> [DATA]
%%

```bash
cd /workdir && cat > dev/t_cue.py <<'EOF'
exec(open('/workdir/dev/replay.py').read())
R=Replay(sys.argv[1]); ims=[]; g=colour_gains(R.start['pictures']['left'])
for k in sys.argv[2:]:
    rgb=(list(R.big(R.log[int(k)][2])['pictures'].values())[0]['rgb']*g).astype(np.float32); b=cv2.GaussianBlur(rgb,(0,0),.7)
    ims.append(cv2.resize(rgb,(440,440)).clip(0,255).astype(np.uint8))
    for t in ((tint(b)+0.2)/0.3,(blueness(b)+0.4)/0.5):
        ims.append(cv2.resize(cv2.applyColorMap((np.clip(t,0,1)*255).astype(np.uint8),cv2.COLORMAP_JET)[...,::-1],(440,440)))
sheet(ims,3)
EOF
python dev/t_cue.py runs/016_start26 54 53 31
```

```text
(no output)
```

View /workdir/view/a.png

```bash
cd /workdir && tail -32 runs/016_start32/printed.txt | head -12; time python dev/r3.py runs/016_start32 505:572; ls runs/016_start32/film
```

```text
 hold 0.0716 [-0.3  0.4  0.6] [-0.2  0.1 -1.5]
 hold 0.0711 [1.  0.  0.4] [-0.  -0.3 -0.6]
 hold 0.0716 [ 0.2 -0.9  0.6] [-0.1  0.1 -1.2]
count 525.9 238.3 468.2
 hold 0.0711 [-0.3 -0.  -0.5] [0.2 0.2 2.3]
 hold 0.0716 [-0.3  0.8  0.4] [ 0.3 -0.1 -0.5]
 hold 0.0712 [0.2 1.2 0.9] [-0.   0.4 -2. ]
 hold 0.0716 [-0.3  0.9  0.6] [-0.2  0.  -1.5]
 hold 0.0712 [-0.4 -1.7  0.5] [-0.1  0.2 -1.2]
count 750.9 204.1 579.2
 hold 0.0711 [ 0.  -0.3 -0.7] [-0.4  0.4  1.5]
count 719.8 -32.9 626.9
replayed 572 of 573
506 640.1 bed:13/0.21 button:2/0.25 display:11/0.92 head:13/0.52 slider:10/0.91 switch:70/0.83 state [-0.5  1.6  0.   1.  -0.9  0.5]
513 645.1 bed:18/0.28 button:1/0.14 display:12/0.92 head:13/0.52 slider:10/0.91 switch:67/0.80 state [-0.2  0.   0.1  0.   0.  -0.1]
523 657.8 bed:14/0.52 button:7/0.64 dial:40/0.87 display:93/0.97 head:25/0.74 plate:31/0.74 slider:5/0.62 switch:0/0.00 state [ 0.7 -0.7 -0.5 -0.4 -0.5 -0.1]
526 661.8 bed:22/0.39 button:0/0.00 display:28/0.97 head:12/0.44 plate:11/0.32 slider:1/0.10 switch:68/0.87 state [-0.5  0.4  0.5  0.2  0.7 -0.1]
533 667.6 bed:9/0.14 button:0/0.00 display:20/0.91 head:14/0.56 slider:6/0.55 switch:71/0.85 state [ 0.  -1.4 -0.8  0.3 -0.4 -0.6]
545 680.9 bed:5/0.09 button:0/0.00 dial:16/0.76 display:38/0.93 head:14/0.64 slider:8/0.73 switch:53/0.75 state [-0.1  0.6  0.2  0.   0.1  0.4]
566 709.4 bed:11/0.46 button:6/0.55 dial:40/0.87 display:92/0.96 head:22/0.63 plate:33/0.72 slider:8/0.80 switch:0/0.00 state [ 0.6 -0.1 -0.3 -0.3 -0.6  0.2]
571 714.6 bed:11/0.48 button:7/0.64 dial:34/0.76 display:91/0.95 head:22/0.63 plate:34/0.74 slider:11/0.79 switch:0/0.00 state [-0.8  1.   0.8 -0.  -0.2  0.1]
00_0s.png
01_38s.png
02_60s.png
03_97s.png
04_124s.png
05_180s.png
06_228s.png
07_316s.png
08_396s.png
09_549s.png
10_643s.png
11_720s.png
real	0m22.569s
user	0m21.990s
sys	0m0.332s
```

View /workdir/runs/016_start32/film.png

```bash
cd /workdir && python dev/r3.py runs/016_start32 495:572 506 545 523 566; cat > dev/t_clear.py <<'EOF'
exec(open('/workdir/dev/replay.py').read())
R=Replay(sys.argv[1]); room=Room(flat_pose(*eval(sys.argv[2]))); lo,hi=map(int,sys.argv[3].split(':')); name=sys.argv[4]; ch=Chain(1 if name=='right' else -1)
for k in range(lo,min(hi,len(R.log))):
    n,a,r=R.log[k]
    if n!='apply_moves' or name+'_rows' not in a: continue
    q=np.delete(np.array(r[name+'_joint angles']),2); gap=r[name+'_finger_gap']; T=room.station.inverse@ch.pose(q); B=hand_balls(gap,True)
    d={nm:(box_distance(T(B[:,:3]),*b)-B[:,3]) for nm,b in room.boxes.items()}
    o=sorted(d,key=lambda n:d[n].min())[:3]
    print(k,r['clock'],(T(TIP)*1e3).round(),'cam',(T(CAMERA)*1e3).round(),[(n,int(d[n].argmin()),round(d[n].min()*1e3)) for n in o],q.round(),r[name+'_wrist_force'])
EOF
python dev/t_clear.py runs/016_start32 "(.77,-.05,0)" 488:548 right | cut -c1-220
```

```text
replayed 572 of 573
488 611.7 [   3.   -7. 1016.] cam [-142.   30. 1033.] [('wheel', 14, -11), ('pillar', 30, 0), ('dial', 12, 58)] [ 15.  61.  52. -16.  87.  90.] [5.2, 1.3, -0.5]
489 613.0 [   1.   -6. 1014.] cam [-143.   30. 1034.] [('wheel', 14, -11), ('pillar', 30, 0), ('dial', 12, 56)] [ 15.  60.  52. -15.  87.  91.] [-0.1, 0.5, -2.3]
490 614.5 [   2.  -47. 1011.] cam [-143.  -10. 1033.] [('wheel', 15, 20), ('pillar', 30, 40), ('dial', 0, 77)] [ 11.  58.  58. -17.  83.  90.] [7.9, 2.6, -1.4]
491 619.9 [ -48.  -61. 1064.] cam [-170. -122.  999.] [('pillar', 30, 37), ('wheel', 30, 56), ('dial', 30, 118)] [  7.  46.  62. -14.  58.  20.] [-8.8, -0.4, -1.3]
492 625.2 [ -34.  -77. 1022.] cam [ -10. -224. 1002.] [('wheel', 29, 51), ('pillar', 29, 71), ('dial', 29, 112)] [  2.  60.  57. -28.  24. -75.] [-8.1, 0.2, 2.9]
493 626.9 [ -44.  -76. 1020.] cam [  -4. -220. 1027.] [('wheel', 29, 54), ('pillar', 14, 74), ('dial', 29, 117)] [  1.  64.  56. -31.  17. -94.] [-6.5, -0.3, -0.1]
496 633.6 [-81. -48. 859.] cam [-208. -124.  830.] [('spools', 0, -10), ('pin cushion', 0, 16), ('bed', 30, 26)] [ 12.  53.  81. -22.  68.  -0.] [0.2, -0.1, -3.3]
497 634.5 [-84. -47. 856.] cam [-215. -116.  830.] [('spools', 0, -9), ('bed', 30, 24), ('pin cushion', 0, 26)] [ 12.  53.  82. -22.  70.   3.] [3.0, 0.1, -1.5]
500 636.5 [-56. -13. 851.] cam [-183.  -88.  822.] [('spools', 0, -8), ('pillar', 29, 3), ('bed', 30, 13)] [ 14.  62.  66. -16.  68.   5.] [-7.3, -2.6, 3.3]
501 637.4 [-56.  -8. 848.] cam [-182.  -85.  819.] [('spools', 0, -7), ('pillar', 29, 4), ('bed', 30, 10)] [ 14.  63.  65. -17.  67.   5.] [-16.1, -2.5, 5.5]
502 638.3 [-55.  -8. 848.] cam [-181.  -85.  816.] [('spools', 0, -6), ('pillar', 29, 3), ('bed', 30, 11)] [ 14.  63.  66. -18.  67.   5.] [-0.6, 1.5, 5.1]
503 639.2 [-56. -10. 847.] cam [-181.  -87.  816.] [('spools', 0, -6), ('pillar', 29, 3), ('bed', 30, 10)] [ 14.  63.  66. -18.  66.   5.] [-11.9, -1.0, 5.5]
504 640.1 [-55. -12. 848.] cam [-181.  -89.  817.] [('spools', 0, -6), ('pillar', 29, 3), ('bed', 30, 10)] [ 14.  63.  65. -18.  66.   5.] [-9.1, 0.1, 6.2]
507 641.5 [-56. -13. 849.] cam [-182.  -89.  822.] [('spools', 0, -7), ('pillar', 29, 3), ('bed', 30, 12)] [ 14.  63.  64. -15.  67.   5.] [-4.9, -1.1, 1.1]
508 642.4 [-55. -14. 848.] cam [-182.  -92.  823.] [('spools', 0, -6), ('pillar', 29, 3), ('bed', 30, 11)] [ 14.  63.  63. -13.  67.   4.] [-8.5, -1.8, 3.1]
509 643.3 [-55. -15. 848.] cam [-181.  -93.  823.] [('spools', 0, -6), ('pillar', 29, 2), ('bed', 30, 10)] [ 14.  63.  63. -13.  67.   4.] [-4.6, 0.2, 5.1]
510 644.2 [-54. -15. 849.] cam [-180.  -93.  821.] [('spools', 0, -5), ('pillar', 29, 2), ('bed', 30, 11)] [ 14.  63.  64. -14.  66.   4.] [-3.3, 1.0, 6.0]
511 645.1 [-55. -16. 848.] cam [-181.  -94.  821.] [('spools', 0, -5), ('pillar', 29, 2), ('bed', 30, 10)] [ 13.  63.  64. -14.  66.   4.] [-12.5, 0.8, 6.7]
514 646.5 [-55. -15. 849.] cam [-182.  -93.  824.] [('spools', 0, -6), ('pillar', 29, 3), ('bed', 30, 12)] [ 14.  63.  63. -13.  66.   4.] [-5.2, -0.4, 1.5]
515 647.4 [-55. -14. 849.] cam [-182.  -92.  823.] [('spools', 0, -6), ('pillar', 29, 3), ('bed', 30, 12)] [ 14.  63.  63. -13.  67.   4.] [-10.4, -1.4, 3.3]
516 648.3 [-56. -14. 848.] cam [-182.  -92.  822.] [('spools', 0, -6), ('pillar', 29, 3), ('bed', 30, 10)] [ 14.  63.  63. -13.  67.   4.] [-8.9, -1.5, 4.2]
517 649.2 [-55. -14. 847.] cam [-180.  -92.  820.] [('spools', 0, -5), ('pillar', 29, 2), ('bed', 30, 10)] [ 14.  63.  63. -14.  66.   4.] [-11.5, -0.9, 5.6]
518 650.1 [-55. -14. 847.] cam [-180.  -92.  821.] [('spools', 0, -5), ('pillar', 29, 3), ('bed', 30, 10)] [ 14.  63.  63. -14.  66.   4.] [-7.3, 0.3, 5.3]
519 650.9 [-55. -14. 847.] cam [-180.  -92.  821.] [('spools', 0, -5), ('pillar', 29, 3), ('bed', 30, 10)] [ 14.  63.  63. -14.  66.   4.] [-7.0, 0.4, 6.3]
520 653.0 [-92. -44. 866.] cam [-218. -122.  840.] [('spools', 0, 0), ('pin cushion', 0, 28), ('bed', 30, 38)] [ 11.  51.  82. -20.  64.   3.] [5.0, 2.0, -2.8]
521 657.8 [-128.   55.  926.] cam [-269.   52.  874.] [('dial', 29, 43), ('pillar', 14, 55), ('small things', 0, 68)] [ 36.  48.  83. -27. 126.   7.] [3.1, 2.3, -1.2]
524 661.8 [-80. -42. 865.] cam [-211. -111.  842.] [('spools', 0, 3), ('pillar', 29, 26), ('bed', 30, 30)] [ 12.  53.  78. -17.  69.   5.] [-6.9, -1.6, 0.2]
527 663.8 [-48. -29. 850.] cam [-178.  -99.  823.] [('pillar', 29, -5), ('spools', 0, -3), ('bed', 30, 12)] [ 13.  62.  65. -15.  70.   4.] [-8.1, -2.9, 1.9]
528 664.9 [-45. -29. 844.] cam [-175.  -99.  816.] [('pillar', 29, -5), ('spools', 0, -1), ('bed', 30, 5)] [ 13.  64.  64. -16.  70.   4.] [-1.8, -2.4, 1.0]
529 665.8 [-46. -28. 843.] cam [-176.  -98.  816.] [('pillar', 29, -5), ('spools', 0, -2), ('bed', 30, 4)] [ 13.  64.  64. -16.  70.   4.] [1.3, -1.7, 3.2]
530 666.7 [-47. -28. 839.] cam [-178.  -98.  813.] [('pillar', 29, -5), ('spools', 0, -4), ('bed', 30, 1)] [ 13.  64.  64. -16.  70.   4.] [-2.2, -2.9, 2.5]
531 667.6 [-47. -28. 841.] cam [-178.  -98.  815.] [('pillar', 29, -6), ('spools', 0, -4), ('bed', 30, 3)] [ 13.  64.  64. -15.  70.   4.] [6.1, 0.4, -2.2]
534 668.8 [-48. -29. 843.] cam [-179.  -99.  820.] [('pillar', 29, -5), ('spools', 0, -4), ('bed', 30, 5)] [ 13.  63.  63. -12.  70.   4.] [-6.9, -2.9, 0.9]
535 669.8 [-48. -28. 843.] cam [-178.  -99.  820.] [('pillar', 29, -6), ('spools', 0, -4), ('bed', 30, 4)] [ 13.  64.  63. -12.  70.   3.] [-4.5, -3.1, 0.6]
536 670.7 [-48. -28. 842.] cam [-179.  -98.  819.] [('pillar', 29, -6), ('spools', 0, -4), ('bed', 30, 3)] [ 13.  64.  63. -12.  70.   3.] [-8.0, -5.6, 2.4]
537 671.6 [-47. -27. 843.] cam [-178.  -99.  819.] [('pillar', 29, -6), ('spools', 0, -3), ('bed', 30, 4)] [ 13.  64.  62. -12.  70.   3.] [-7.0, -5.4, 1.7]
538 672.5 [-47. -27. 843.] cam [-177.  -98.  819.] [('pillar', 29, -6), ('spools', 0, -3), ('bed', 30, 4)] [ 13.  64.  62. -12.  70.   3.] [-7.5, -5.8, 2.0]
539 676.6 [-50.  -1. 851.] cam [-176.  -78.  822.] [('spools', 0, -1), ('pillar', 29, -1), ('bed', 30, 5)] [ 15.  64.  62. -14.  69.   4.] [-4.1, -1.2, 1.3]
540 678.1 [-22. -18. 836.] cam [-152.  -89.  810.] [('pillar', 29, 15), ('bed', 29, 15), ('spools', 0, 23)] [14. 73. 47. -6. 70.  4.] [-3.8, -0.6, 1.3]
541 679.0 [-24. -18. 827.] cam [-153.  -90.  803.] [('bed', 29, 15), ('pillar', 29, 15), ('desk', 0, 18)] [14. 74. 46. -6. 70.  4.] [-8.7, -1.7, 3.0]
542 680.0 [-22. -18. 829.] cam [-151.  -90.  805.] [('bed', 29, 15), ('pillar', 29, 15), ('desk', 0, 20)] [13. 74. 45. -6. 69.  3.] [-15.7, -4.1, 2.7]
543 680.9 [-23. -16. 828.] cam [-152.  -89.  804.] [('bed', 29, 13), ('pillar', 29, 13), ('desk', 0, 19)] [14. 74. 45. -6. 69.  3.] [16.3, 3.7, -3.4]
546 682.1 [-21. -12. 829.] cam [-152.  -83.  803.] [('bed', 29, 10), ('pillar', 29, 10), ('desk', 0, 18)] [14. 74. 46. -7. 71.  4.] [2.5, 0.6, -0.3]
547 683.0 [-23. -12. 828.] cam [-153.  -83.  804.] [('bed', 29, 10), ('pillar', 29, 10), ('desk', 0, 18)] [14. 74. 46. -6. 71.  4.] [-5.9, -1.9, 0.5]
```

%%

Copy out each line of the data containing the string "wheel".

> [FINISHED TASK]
488 611.7 [   3.   -7. 1016.] cam [-142.   30. 1033.] [('wheel', 14, -11), ('pillar', 30, 0), ('dial', 12, 58)] [ 15.  61.  52. -16.  87.  90.] [5.2, 1.3, -0.5]
489 613.0 [   1.   -6. 1014.] cam [-143.   30. 1034.] [('wheel', 14, -11), ('pillar', 30, 0), ('dial', 12, 56)] [ 15.  60.  52. -15.  87.  91.] [-0.1, 0.5, -2.3]
490 614.5 [   2.  -47. 1011.] cam [-143.  -10. 1033.] [('wheel', 15, 20), ('pillar', 30, 40), ('dial', 0, 77)] [ 11.  58.  58. -17.  83.  90.] [7.9, 2.6, -1.4]
491 619.9 [ -48.  -61. 1064.] cam [-170. -122.  999.] [('pillar', 30, 37), ('wheel', 30, 56), ('dial', 30, 118)] [  7.  46.  62. -14.  58.  20.] [-8.8, -0.4, -1.3]
492 625.2 [ -34.  -77. 1022.] cam [ -10. -224. 1002.] [('wheel', 29, 51), ('pillar', 29, 71), ('dial', 29, 112)] [  2.  60.  57. -28.  24. -75.] [-8.1, 0.2, 2.9]
493 626.9 [ -44.  -76. 1020.] cam [  -4. -220. 1027.] [('wheel', 29, 54), ('pillar', 14, 74), ('dial', 29, 117)] [  1.  64.  56. -31.  17. -94.] [-6.5, -0.3, -0.1]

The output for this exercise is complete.